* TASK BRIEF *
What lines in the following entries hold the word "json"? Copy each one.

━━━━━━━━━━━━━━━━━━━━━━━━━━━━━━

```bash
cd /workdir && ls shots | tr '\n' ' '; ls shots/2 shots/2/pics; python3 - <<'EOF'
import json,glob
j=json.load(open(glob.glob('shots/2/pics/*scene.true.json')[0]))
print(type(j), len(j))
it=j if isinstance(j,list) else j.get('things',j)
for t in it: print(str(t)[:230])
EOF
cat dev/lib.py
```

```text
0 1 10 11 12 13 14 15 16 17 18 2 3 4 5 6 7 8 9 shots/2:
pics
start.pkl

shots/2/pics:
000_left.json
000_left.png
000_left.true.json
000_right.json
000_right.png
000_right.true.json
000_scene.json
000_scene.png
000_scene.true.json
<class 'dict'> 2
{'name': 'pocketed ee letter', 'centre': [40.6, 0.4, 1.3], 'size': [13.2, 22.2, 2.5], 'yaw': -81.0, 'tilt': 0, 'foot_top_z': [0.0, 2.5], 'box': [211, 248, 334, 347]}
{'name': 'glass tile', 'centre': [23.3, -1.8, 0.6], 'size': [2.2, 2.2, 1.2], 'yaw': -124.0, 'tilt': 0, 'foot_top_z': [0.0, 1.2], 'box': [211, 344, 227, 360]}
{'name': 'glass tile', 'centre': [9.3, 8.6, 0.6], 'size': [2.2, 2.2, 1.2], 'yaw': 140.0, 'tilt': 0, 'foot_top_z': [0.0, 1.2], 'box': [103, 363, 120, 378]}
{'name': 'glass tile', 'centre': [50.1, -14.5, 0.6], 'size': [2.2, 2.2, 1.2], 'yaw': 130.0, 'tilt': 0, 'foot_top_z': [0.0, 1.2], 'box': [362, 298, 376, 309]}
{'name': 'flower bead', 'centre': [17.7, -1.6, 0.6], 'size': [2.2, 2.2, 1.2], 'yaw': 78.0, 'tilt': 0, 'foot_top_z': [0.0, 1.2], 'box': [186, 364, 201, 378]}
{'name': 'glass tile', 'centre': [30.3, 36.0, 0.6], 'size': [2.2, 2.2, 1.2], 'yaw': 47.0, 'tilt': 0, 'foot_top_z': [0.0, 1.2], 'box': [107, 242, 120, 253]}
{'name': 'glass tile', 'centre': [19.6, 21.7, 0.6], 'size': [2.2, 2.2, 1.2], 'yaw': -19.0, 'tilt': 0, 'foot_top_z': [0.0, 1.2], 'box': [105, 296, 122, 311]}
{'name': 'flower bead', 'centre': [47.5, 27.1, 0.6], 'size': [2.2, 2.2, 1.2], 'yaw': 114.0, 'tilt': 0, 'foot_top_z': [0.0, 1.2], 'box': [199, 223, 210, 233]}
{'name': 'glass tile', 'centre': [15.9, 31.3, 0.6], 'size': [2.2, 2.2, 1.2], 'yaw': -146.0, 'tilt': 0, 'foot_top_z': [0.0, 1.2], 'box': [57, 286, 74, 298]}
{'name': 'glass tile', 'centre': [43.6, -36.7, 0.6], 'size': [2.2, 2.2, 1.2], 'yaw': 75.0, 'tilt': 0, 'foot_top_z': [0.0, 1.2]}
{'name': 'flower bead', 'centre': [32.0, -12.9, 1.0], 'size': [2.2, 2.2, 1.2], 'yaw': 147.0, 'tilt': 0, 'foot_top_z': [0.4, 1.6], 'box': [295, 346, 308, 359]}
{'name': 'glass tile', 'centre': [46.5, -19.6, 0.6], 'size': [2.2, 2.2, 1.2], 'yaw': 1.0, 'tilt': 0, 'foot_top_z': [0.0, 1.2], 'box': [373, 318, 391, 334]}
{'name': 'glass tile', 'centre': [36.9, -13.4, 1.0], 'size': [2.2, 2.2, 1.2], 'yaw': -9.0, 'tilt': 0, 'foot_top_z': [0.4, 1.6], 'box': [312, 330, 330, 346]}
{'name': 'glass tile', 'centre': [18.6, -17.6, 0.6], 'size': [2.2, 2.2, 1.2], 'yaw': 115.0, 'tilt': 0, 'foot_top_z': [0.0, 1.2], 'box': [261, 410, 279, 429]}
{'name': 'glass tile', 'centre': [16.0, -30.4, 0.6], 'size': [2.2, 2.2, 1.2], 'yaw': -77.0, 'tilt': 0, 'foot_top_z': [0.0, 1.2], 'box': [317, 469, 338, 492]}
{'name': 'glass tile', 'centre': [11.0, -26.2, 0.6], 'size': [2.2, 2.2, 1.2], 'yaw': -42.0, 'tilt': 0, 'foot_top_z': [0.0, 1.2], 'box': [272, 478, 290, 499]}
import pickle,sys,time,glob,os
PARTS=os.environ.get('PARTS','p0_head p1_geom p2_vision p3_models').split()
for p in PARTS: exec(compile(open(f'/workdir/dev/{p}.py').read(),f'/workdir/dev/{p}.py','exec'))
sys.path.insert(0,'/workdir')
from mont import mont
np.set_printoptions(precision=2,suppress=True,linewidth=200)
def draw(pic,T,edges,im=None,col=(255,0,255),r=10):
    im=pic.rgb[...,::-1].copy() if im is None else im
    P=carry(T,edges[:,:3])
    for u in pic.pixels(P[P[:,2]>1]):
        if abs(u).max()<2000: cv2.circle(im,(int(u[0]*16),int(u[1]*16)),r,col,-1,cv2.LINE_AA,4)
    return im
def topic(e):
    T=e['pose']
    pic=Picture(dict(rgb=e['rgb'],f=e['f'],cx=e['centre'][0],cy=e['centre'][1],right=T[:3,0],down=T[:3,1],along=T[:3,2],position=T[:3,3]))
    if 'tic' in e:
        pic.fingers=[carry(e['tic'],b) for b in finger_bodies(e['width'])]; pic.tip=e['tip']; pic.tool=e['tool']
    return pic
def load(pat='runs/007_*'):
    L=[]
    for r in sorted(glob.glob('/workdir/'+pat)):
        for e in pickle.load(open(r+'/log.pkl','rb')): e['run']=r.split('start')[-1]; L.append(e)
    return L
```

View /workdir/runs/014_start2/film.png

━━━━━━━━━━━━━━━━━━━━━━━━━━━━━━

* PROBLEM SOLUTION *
import json,glob
j=json.load(open(glob.glob('shots/2/pics/*scene.true.json')[0]))
000_left.json
000_left.true.json
000_right.json
000_right.true.json
000_scene.json
000_scene.true.json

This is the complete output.